All Sabina wishes for is “absolution so that she might sleep deeply.” There is a frustration that this will never come, the Zopiclone must do the work for me, the mind incapable of its own regulation.
Why must everything be read through characters? Why are real people so opaque? What mythology feels more certain than truth? Why is the space of literature the only place I feel at home?
“Reading makes of the book what the sea and the wind make of objects fashioned by man: a smoother stone, a fragment fallen from the sky without a past, without a future, the sight of which silences questions”, Blanchot writes. “Reading does not produce anything,” he adds, “does not add anything.” Something is taken instead. Each word or sentence read becomes a piece of sea glass, a beautiful shard left over by weathered utility, broken down into smooth fragments of nothing. We collect this matter, gathering it, transforming it into jewelry perhaps, for adorning a naked self.
I gather no truth from books, only an expressive instability that makes life glisten. “There is in reading, at least at reading’s point of departure, something vertiginous that resembles the movement by which, going against reason, we want to open onto life eyes already closed … here the stone and the tomb do not only withhold the cadaverous void which is to be animated; they constitute the presence, though dissimulated, of what is to appear.”

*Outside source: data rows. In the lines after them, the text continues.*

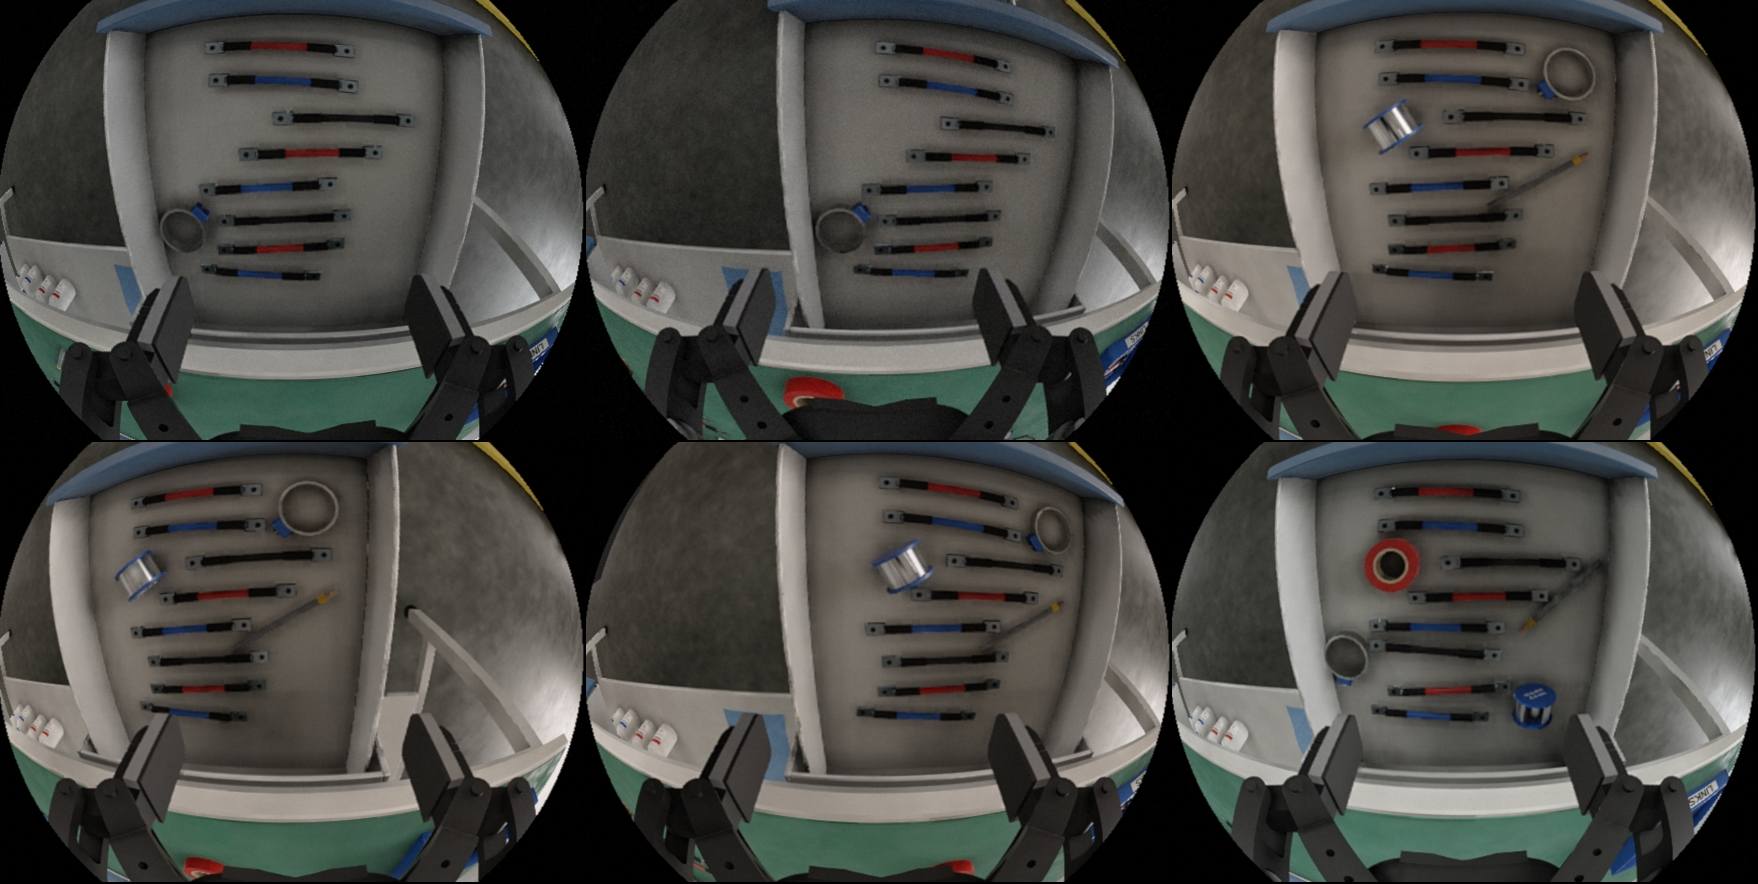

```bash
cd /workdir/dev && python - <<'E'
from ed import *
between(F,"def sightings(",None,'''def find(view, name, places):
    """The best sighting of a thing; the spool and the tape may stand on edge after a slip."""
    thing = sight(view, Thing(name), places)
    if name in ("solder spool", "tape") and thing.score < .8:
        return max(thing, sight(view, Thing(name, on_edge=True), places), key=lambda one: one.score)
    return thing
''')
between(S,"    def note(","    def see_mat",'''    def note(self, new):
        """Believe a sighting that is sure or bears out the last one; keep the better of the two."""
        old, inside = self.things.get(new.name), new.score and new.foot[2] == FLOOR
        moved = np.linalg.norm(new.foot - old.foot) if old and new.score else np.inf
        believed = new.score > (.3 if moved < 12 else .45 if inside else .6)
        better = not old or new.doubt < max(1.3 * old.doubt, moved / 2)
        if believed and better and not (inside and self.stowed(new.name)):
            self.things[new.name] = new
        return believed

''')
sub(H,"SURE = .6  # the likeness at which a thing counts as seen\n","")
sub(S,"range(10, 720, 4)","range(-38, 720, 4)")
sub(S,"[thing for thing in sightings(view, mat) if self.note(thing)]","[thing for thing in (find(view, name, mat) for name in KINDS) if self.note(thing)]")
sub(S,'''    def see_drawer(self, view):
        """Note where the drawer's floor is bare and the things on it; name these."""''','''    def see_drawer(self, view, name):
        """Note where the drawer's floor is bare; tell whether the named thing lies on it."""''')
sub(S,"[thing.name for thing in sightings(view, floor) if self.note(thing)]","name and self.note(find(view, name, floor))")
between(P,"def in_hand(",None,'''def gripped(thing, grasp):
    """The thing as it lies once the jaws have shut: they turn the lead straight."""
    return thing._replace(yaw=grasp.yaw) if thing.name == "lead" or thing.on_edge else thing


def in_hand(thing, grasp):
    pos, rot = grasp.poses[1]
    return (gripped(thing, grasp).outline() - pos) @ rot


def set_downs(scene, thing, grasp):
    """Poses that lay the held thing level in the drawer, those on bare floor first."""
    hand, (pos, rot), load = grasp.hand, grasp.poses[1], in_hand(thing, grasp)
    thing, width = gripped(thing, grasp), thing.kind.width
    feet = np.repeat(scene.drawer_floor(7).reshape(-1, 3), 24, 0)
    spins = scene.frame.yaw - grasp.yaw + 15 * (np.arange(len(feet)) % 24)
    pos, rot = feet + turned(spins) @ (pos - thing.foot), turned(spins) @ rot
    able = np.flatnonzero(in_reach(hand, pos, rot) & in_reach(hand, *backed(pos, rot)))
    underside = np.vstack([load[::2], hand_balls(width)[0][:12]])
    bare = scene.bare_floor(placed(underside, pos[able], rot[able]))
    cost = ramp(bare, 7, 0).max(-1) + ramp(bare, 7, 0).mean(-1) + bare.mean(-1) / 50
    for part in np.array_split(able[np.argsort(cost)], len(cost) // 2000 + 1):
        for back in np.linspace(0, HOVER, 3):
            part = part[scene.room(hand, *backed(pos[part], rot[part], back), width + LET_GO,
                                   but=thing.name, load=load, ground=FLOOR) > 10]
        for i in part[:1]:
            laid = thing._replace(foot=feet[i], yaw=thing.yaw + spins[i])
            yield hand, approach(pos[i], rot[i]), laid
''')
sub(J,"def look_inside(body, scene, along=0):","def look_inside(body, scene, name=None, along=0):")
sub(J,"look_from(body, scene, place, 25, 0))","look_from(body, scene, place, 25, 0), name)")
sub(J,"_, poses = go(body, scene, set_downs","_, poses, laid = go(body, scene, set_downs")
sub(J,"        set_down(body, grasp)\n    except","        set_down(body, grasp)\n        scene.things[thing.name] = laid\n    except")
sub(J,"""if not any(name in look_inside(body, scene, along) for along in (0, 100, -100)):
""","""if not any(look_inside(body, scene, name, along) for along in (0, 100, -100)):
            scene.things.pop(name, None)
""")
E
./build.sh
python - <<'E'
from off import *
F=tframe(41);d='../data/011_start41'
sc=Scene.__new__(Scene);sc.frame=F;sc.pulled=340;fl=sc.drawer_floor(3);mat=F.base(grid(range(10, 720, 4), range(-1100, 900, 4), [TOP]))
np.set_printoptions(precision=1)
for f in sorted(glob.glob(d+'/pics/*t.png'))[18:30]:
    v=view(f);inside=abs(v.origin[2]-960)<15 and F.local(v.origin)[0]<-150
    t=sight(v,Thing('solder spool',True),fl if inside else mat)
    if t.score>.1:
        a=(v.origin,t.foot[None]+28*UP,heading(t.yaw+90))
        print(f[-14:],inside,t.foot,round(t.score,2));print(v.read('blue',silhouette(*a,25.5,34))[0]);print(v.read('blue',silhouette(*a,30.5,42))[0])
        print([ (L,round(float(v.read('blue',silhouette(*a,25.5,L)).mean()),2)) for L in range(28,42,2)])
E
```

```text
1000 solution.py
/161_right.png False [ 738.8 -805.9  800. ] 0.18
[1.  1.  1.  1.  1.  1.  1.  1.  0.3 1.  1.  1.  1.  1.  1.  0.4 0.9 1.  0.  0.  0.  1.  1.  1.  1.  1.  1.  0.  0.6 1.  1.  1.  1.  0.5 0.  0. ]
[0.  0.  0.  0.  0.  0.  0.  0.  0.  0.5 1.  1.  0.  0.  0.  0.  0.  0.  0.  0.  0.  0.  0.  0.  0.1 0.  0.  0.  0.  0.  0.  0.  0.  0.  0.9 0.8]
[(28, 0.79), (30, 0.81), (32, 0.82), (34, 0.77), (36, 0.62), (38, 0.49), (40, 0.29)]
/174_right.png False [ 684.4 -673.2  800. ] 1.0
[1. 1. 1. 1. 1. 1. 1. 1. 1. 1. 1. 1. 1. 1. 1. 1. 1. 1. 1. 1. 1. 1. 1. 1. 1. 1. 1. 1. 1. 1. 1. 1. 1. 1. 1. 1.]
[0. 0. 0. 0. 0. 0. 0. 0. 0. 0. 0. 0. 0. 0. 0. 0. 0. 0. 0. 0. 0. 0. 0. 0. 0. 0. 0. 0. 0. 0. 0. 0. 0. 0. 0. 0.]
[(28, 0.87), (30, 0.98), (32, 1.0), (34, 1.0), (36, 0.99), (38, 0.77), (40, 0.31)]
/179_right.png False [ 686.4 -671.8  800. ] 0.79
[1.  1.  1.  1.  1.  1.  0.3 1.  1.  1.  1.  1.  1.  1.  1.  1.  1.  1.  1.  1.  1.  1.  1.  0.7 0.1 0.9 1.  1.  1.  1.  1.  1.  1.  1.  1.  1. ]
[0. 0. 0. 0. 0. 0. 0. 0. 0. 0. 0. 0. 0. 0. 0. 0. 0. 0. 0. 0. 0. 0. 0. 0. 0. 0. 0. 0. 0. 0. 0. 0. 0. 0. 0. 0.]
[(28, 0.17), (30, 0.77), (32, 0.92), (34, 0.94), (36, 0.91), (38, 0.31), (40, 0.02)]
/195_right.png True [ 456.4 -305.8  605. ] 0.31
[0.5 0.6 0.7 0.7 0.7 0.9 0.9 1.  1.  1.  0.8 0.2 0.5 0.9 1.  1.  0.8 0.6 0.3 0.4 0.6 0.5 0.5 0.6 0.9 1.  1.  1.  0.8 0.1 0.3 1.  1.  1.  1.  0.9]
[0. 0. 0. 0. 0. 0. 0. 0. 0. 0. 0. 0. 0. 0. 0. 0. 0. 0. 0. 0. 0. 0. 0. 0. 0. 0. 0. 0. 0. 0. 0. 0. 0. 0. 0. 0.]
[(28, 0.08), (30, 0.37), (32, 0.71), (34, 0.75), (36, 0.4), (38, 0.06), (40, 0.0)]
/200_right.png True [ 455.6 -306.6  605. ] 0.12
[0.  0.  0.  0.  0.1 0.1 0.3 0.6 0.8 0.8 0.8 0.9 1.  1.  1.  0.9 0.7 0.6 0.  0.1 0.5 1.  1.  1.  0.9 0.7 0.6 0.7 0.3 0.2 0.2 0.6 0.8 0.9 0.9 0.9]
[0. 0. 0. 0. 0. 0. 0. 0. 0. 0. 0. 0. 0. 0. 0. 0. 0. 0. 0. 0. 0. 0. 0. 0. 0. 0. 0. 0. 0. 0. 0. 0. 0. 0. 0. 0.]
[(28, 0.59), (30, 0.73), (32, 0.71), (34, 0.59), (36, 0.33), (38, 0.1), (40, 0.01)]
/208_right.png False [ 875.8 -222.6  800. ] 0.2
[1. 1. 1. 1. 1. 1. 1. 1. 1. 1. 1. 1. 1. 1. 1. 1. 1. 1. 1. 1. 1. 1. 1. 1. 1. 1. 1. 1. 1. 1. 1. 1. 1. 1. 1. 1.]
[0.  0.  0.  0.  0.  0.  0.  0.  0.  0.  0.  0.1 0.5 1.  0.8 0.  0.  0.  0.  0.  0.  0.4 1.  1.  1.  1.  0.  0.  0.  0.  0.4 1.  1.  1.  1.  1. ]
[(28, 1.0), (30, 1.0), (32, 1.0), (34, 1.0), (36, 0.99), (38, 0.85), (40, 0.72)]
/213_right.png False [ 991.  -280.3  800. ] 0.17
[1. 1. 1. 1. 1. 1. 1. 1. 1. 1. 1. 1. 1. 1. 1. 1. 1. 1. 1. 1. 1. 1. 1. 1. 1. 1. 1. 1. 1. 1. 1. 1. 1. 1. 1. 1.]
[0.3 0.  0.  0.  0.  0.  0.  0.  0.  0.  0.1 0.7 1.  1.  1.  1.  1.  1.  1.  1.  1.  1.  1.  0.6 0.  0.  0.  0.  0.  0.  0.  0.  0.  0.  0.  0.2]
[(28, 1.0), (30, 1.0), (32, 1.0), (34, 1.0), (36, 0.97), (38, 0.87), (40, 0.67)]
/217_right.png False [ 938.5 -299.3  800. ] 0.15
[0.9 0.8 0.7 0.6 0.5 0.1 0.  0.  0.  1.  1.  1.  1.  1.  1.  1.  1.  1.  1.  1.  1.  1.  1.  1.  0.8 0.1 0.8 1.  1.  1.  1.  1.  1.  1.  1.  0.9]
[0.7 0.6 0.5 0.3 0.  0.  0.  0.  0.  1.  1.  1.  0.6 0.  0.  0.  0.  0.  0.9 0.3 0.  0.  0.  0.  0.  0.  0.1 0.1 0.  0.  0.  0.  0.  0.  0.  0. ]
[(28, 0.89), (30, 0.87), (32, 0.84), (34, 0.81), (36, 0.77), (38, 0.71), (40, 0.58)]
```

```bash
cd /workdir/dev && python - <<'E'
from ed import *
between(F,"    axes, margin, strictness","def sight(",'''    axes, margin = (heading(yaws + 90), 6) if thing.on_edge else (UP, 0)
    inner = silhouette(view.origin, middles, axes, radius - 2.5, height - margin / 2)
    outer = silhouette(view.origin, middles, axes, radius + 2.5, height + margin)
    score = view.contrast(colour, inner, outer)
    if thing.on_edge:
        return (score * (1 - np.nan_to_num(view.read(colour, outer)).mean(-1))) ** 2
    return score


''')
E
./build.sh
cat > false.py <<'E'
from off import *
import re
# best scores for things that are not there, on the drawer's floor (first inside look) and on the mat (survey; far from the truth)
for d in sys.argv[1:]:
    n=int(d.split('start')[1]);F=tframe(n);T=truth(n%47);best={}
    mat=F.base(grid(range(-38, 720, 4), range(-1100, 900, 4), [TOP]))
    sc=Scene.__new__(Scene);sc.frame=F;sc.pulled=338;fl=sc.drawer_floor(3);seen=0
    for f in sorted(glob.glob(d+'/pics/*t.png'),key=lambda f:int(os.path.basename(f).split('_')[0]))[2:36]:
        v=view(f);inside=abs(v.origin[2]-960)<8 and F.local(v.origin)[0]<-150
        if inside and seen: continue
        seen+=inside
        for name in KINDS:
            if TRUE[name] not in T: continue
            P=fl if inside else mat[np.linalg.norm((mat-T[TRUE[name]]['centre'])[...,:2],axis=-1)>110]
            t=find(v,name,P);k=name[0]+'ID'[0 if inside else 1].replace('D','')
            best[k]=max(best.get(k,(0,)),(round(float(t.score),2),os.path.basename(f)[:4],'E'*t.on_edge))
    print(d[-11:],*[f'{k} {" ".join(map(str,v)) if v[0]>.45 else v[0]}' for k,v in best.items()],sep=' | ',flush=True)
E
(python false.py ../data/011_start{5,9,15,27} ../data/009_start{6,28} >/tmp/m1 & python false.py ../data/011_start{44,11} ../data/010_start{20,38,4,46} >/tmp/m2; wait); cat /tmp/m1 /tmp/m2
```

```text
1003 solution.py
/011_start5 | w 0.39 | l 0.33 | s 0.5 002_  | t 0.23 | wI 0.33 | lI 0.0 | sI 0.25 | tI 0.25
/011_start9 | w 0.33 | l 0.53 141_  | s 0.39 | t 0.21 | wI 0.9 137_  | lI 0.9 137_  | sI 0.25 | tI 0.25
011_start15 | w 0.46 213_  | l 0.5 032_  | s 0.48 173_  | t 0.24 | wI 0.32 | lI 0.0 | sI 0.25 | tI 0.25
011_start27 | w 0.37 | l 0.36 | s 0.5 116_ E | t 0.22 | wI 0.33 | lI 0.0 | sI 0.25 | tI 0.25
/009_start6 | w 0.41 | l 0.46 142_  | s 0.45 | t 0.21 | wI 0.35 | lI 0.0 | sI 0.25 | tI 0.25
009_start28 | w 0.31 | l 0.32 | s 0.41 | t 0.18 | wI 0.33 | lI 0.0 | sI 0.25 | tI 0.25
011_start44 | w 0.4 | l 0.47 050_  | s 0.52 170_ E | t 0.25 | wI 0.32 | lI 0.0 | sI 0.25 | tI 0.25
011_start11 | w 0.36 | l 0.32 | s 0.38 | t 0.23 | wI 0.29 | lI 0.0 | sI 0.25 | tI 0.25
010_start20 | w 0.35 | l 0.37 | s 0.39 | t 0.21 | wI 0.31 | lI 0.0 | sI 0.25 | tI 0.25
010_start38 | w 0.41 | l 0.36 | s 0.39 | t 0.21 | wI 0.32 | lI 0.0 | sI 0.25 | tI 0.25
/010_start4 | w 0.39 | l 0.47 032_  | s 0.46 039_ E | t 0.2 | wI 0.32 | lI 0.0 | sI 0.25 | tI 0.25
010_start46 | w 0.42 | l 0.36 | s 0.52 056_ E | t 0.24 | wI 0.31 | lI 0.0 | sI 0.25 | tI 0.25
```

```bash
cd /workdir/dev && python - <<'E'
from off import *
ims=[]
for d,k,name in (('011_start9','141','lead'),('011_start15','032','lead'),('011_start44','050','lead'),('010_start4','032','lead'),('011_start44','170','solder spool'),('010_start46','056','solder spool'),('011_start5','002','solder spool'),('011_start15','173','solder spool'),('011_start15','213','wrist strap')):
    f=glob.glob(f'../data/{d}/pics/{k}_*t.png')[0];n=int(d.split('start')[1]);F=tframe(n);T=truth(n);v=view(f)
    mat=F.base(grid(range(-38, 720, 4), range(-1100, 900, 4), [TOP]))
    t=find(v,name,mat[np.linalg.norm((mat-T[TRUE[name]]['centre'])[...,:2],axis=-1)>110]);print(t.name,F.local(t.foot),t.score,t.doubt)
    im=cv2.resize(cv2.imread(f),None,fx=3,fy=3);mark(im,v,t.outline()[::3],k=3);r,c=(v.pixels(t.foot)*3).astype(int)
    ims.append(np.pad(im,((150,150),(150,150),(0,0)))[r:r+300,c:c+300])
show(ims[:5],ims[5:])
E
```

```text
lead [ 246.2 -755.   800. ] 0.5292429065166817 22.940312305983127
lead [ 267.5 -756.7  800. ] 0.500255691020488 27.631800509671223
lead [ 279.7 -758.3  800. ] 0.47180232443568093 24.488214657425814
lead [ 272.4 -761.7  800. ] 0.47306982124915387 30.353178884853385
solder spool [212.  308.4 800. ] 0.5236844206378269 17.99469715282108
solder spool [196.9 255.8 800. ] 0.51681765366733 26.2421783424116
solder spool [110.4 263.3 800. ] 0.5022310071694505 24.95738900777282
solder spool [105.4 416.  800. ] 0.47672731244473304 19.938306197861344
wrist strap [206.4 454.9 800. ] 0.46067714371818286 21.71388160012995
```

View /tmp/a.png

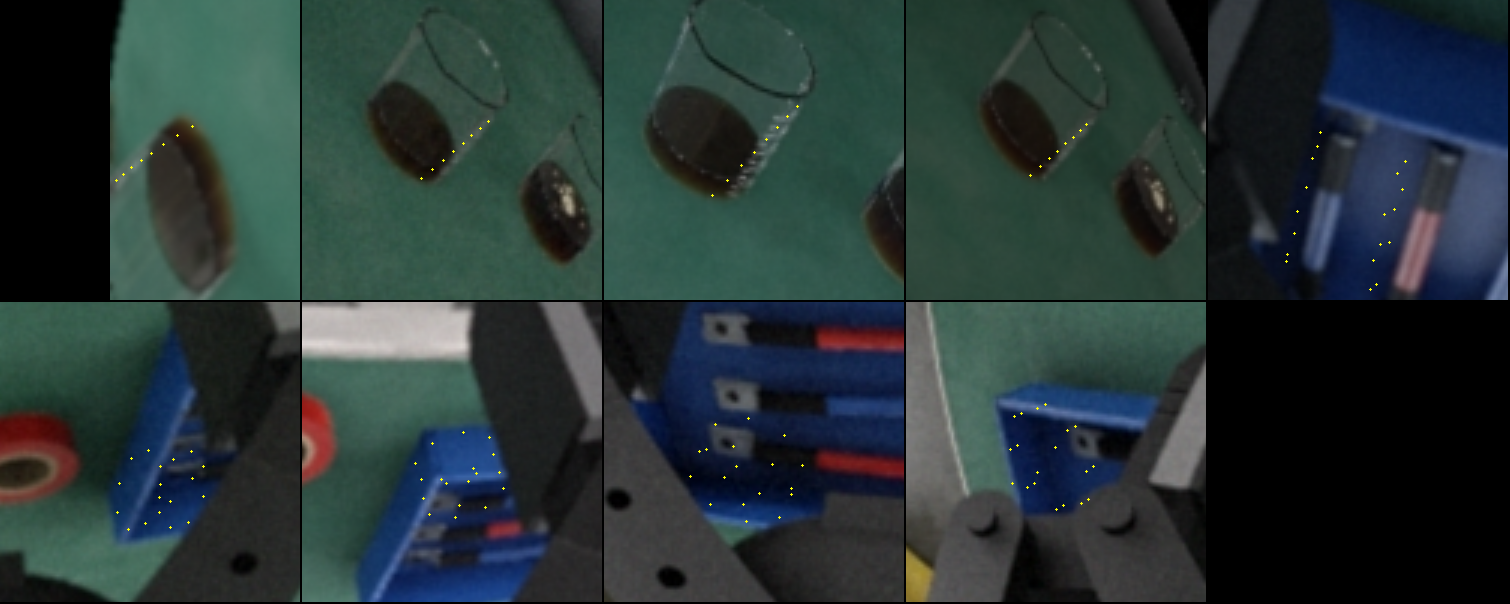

What is to appear? I am desperate, impatient, to hold it in my sight, all too aware that whatever it is will be obscured by the haze of present depression. “Such is the ‘opening’ that reading is made of: nothing opens but that which is closed tighter; only what belongs to the greatest opacity is transparent; nothing consents to enter into the levity of a free and happy yes except what has been borne as the crushing weight of a no, devoid of substance.”
The demand on every reader, Blanchot continues, is “that he enter a zone where he can scarcely breathe and where the ground slips out from under his feet — and even if, leaving aside these stormy approaches, reading still seems to be participation in that open violence, the work” — reading is “nonetheless, in itself [a] tranquil and silent presence, the calm center of measureless excess, the silent yes at the heart of every storm.” Reading makes beauty out of absence, out of “the torments of the infinite.” Reading “has the lightness, the irresponsibility, and the innocence of resolution.”
One of the central point of feedback received after submitting the manuscript for my first book was that it contained too many quotes. Why not rely on my own voice? Why defer to others?
I have written essays previously that end with quotes, leaving editors aghast; a writer’s faux pas. But there is certitude, no matter how illusionary, in a complicity with other’s words. An academic hangover, no doubt — and academia rarely produces good writers. There is a desire for evidence, for truth, but every time there is only ever a reader’s appropriation.
The truth is not innate; it is wholly absent; glimpsed through new contexts provided by the free association of thoughts gathered; sea glass re-arranged into the shape of the vessel it once was, now destined to be forever full of holes, where the self gets in.